Je n'oublie pas le second rôle de grand électeur du conseiller qui élira en juin ses 90 représentants à l'Assemblée des Français de l'étranger. Notre circonscription rassemble toute l'Asie-Océanie. Cette assemblée est un forum d'échange de bonnes pratiques et d'informations clé à la bonne conduite du mandat de conseiller. Sous l'égide du Ministère de l'Europe et des Affaires Étrangères, cette assemblée propose une ligne directe avec l'administration centrale et le gouvernement. Elle se réunit deux fois par an. Elle forme l'occasion de proposer directement des réformes au gouvernement par exemple à travers des avis et des résolutions. Cette représentation auprès du Ministère est essentielle à la remontée d'information du terrain. J'ai participé à cette assemblée et j'ai par exemple régulièrement interrogé mes collègues des circonscriptions d'Asie-Océanie afin d'y porter leurs voix.
Quelle est votre priorité n°1 pour les Français de la circonscription ?
J'ai deux priorités no 1.
La première, la réforme de la CFE. La Caisse des Français de l'étranger, a été créée dans les années 80s. Elle propose une couverture médicale à tous les Français de l'étranger qui souhaitent cotiser volontairement. Son financement repose essentiellement sur les cotisations de ses adhérents. Depuis sa création, elle a marginalement modifié le calcul des cotisations mais n'a jamais reformé son modèle économique. Dans le contexte actuel, il y a de moins en moins de Français "expatriés" pris en charge par leurs entreprises et de plus en plus de Français sédentarisés, retraités ou entrepreneurs. Le portefeuille clients de la CFE s'est profondément et structurellement modifié : il y a de moins en moins de clients collectifs / entreprises et de plus en plus de clients individuels (environ 70,000 contrats hors ayant droit pour 3 millions de Français vivant à l'étranger). Les contrats collectifs ne compensent plus les pertes des contrats individuels. En conséquence, la CFE s'est engagée dans une course à l'augmentation des cotisations sans volonté de se réformer structurellement. En tant que membre du conseil d'administration de la CFE, je défends la nécessité de changer de modèle économique afin d'assurer la pérennité des services proposés par la caisse. Je propose à cet égard d'étudier et de mettre en place un modèle mutualiste, modèle solidaire et "non-profit" comme on dit dans nos pays avec une large participation des adhérents aux décisions de la caisse.
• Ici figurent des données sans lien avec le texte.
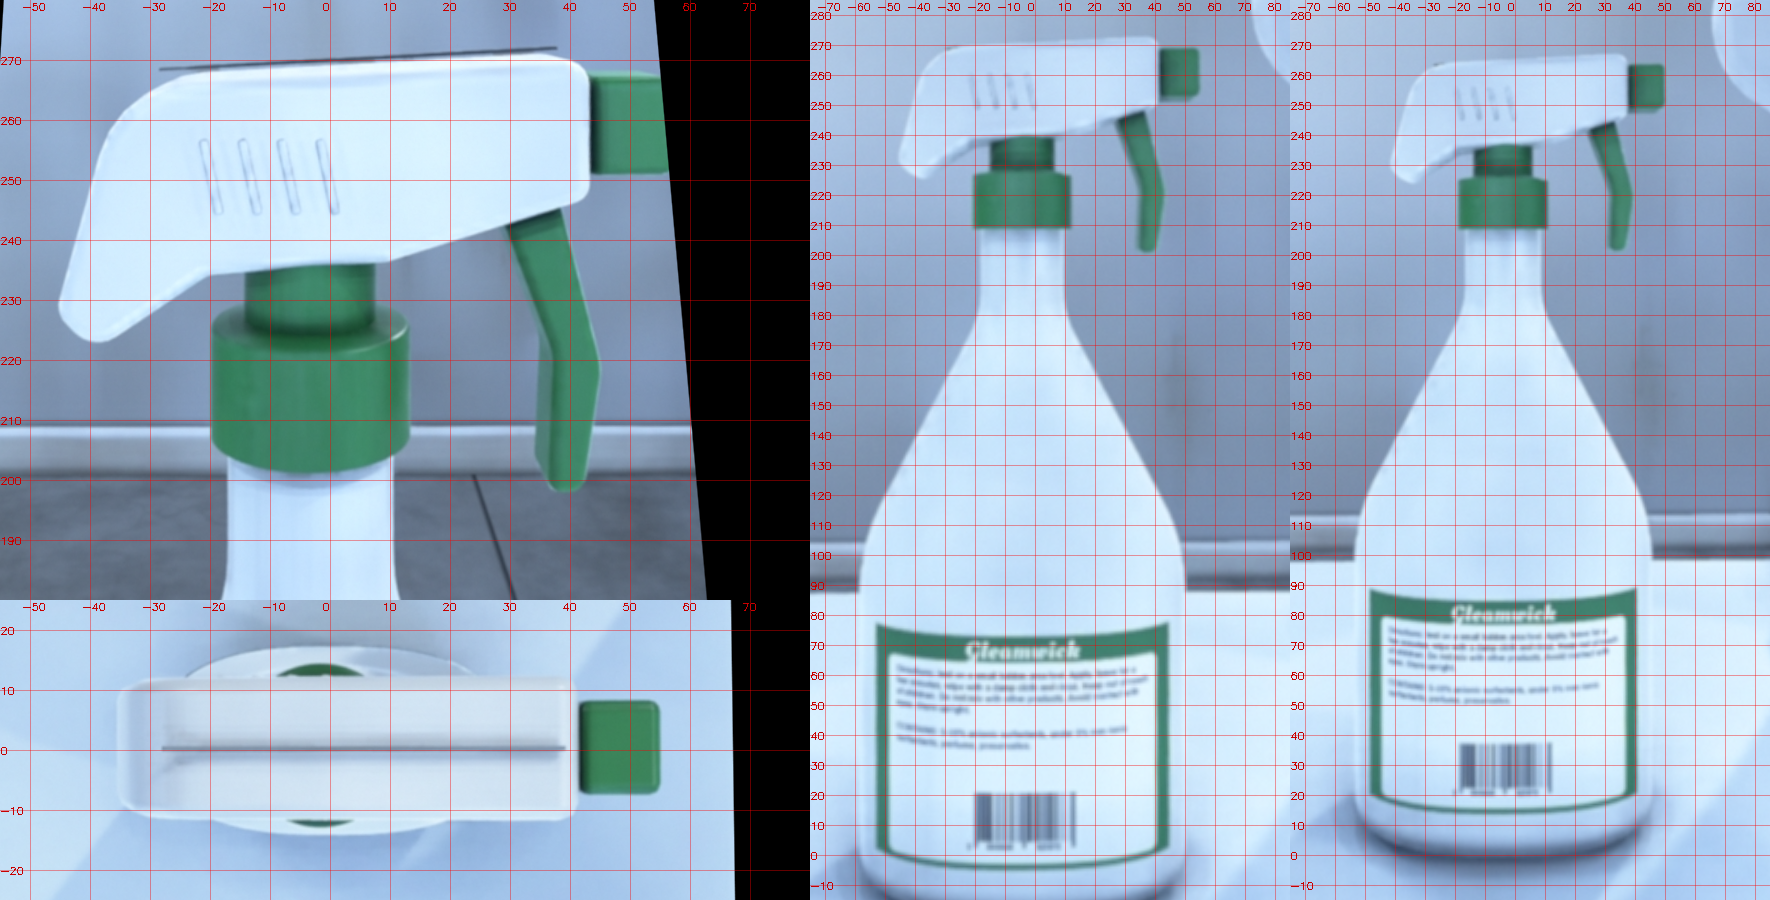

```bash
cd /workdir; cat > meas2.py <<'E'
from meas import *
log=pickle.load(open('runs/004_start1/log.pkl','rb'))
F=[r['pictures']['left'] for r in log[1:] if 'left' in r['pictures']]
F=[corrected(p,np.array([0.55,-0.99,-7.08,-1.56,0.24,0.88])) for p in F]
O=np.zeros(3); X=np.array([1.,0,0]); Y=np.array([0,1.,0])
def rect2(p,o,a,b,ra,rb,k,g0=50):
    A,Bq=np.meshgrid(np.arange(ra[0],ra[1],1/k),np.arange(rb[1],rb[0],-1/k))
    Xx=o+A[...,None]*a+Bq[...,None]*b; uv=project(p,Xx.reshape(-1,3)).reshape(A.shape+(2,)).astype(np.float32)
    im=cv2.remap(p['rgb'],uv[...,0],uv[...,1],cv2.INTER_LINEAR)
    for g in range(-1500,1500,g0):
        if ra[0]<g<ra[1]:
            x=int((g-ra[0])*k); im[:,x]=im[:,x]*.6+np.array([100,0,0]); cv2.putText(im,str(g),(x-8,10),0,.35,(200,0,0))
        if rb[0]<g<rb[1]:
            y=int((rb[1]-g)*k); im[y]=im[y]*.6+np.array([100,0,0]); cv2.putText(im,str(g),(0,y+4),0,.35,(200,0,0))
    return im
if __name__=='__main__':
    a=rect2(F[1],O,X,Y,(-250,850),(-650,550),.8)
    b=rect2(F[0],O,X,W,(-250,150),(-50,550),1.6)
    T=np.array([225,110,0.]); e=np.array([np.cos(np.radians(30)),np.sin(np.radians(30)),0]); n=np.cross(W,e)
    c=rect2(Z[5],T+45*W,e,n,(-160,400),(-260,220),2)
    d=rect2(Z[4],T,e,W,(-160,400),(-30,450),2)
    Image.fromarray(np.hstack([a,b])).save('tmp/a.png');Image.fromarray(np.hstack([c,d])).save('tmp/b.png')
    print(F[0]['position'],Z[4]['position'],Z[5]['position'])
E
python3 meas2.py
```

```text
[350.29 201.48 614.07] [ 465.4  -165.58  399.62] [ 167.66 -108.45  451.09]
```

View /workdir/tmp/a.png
La deuxième, la réforme de l'AEFE. Les derniers conseils d'administration de cette agence de l'État chargée de gérer et d'animer le réseau des établissements scolaires français à l'étranger ont révélé sa très fragile et précaire situation financière. Beaucoup de ressources sont consacrées aux établissements en "gestion directe" et très peu à l'animation du réseau des établissements partenaires et en gestion parentale. Or, le développement du réseau passe obligatoirement par la multiplication de ces derniers. S'ajoute à cette question stratégique, une gestion de l'agence sans vision et sans compréhension fine des comptes de l'agence. Il convient de mettre à plat ce modèle créé dans les années 90s et de l'adapter à l'environnement concurrentiel actuel, à commencer par la gouvernance de l'agence. Un point extrêmement sensible est en discussion en ce moment, le coût des pensions civiles que l'agence souhaite faire supporter aux établissements sans préavis parce que l'agence n'aurait plus d'argent ... Une mission gouvernementale et deux missions parlementaires sont en cours. On attend avec impatience les conclusions afin de pouvoir réformer ce modèle qui n'est plus viable.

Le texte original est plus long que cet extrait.